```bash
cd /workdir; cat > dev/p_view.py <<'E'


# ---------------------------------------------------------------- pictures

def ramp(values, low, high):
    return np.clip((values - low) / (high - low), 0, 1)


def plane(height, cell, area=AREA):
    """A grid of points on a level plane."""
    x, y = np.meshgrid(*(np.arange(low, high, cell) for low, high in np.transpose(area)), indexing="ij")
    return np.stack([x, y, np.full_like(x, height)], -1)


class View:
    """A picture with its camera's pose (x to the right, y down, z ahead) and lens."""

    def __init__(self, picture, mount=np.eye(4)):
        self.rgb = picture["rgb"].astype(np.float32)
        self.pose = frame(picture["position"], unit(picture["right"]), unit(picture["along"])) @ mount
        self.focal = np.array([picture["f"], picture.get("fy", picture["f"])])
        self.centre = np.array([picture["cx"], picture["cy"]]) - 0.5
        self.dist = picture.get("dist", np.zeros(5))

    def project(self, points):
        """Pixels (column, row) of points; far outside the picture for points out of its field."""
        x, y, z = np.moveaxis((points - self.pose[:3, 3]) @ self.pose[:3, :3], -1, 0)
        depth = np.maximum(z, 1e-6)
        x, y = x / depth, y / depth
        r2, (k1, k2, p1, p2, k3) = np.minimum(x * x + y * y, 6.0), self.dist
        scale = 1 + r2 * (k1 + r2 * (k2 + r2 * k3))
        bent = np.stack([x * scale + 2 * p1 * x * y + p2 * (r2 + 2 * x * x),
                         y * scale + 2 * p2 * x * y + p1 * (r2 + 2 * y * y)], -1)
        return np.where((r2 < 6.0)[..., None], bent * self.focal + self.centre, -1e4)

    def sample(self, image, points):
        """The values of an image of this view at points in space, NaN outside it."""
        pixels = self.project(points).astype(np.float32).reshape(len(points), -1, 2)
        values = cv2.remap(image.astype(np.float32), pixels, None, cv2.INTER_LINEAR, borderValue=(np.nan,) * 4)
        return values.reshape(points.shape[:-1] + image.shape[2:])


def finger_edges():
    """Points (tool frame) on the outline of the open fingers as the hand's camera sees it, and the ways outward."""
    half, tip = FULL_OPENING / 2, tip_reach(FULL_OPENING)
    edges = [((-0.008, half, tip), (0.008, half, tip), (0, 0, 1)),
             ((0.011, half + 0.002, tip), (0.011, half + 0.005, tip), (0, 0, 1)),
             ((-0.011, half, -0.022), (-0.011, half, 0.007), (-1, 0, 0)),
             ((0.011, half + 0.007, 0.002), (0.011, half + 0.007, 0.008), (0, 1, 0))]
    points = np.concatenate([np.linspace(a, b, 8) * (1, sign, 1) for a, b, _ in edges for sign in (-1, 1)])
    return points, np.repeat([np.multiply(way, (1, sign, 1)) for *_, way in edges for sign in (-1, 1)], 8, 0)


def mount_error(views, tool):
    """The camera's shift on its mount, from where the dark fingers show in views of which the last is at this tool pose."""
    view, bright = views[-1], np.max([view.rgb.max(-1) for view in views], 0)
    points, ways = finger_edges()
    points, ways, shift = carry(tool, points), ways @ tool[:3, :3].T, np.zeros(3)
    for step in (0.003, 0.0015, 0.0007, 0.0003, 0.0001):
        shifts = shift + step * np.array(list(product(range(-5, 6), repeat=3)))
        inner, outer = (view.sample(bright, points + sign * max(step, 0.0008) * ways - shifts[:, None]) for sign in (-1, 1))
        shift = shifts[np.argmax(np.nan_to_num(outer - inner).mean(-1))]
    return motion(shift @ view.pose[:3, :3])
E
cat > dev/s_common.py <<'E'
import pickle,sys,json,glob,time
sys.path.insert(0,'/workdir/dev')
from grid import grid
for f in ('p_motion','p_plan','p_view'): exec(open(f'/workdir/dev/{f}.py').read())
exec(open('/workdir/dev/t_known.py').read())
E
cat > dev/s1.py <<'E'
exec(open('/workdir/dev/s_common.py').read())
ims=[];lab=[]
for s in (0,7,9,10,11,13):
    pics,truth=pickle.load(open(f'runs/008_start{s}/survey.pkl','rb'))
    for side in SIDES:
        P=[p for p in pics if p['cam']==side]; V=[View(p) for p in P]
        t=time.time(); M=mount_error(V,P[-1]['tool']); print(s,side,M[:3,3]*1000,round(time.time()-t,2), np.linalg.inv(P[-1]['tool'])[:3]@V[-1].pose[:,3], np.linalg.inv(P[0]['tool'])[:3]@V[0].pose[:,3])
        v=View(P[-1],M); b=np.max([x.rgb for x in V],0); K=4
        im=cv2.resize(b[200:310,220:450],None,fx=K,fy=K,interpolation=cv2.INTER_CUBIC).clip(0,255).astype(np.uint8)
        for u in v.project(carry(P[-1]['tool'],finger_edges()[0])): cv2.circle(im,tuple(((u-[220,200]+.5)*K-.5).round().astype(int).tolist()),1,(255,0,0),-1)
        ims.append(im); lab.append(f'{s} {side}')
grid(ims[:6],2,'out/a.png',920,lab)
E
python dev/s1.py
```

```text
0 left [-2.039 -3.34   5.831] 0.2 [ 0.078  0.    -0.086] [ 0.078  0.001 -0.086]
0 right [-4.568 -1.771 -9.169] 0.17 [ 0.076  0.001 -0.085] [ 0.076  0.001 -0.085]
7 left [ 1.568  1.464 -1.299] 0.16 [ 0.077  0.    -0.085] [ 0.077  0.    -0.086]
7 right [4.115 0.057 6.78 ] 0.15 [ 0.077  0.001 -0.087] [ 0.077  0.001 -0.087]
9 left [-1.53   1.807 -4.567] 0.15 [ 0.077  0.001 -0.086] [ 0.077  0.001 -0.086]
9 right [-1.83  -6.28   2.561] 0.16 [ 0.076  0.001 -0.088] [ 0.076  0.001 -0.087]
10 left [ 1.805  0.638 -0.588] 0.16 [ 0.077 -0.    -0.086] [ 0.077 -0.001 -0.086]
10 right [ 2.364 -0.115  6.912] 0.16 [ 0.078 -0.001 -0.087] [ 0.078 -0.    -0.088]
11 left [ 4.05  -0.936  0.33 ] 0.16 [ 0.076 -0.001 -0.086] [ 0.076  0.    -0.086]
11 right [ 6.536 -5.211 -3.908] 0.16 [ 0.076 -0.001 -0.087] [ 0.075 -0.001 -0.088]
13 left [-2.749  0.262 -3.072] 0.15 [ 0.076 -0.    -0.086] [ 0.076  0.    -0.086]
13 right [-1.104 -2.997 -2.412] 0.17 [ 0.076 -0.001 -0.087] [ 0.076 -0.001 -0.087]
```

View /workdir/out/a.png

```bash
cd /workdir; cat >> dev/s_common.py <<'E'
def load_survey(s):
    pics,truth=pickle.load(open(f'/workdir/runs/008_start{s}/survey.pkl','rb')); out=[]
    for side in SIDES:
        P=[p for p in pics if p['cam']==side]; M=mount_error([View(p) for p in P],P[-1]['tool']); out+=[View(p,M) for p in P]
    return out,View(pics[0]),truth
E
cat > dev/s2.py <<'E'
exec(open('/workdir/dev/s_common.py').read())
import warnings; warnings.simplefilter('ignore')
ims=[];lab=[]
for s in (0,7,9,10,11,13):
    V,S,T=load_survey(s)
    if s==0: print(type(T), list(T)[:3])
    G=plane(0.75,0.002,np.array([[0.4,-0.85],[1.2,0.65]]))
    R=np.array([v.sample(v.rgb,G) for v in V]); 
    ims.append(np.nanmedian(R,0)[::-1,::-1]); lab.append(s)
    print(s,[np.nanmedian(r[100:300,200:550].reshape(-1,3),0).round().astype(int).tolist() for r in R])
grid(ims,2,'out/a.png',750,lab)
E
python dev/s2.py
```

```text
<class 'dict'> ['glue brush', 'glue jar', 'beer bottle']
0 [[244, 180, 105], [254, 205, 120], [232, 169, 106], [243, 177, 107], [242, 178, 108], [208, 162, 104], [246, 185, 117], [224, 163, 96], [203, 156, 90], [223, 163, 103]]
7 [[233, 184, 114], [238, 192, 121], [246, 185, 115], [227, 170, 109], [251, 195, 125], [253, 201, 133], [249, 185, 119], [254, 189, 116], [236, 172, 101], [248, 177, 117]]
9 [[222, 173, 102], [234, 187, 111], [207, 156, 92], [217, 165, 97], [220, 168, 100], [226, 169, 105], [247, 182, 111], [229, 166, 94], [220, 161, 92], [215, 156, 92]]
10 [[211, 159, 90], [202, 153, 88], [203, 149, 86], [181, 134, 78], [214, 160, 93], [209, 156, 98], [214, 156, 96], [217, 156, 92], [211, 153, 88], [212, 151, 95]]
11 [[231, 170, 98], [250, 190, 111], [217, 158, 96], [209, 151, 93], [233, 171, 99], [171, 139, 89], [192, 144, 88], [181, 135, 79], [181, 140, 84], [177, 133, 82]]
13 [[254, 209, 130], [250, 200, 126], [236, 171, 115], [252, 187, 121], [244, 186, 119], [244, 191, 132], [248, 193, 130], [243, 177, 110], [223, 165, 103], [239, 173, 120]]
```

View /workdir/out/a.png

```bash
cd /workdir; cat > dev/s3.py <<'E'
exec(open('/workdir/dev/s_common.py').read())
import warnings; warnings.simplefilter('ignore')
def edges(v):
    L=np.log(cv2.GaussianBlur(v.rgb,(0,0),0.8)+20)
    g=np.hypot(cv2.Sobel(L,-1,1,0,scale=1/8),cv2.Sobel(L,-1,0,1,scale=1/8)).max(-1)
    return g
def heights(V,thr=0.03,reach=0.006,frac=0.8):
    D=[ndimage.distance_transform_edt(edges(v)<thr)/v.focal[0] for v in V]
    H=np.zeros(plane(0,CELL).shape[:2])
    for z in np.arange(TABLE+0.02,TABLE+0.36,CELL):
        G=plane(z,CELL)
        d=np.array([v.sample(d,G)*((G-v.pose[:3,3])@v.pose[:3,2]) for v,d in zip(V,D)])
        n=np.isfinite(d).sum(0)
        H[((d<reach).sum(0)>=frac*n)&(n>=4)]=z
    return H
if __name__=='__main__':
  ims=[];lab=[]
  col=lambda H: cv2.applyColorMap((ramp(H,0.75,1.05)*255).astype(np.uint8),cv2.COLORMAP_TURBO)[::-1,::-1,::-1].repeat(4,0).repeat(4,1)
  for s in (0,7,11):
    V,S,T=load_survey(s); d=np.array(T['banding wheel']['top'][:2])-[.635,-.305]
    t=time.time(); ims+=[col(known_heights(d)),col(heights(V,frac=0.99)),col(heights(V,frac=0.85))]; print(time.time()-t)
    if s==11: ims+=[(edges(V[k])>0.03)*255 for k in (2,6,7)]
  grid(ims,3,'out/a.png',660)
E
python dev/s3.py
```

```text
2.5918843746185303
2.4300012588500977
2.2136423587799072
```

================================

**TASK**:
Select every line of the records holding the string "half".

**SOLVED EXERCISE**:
    half, tip = FULL_OPENING / 2, tip_reach(FULL_OPENING)
    edges = [((-0.008, half, tip), (0.008, half, tip), (0, 0, 1)),
             ((0.011, half + 0.002, tip), (0.011, half + 0.005, tip), (0, 0, 1)),
             ((-0.011, half, -0.022), (-0.011, half, 0.007), (-1, 0, 0)),
             ((0.011, half + 0.007, 0.002), (0.011, half + 0.007, 0.008), (0, 1, 0))]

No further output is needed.